I don’t know about you, but my tendency to procrastinate feels like a character flaw. And yet, no amount of moralizing with myself makes any difference. Feeling bad, in fact, only makes things worse. Perhaps that’s because—as Tim Pychyl, Associate Professor in Psychology at Carleton University argues—procrastination is not a moral failing so much as a coping mechanism for painful feelings, a psychological avoidance of tasks we fear for some reason: because we fear rejection or failure, or even the burdens of success.

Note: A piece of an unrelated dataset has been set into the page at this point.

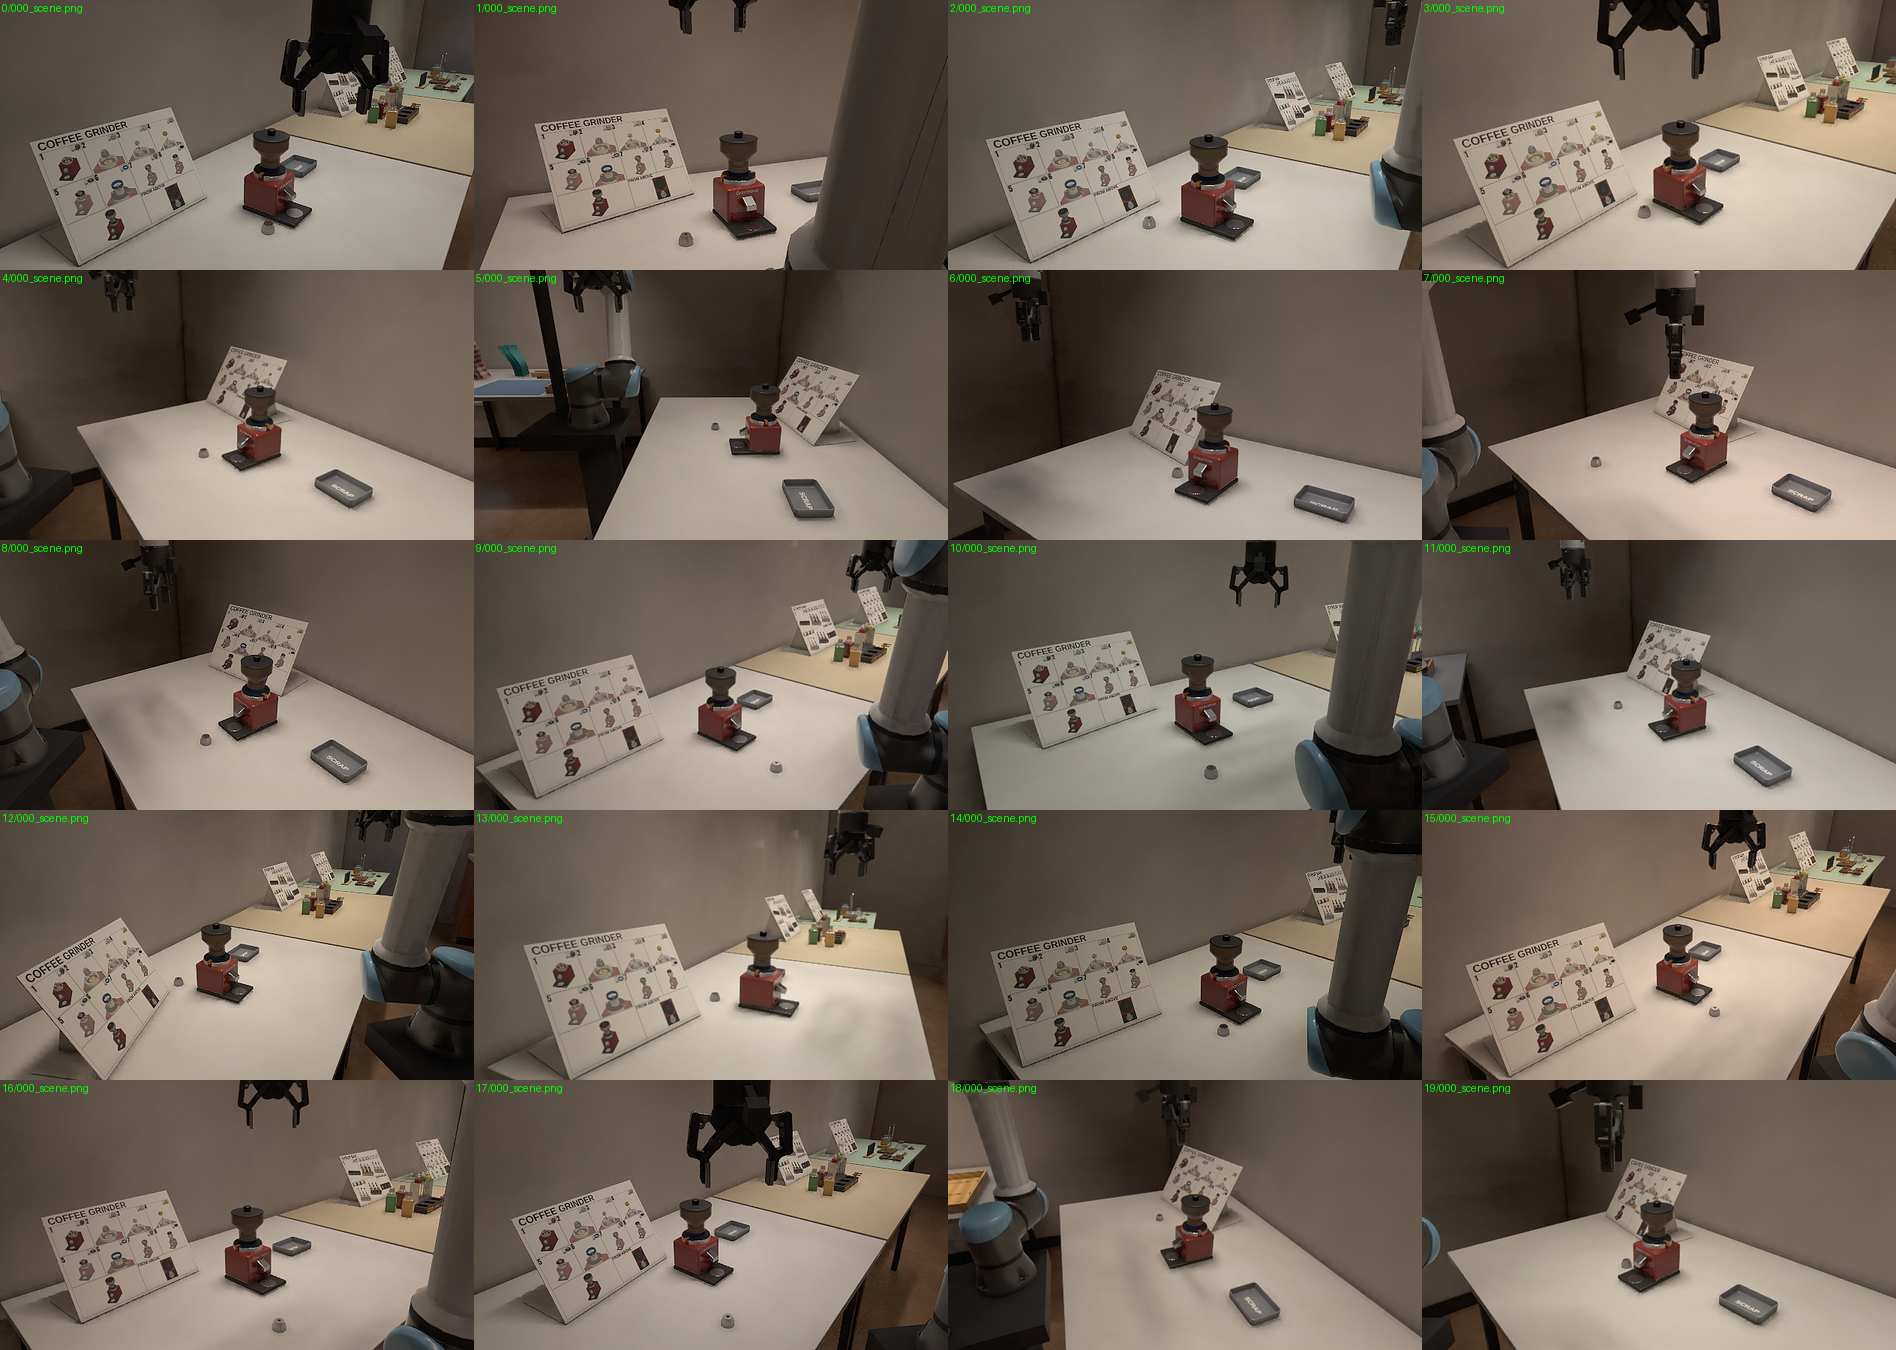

Pychyl should know. He’s made studying procrastination the basis of his career and runs the 20-year-old Procrastination Research Group. Procrastination is a “puzzle,” he theorizes (the title of one of his books is Solving the Procrastination PuzzleA Concise Guide to Strategies for Change). Solving it involves understanding how its pieces work, including our beliefs about how it operates. Pychyl’s lecture above addresses graduate students charged with helping undergraduates who procrastinate, but its lessons apply to all of us. In his first slide, Pychyl outlines four typical beliefs about procrastination:

It’s me

It’s the task

It’s the way I think

It’s my lack of willpower

Pychyl wants to debunk these notions, but he also argues that procrastination is “something we seem to understand very well” in popular parlance. One of his slides shows a typical “successories”-type poster that reads, “Procrastination: hard work often pays off after time, but laziness always pays off now.” While Pychyl doesn’t use judgmental language like “laziness,” he does acknowledge that procrastination results from ideas about short- versus long-term gain. We want to feel good, right now, a drive common to everyone.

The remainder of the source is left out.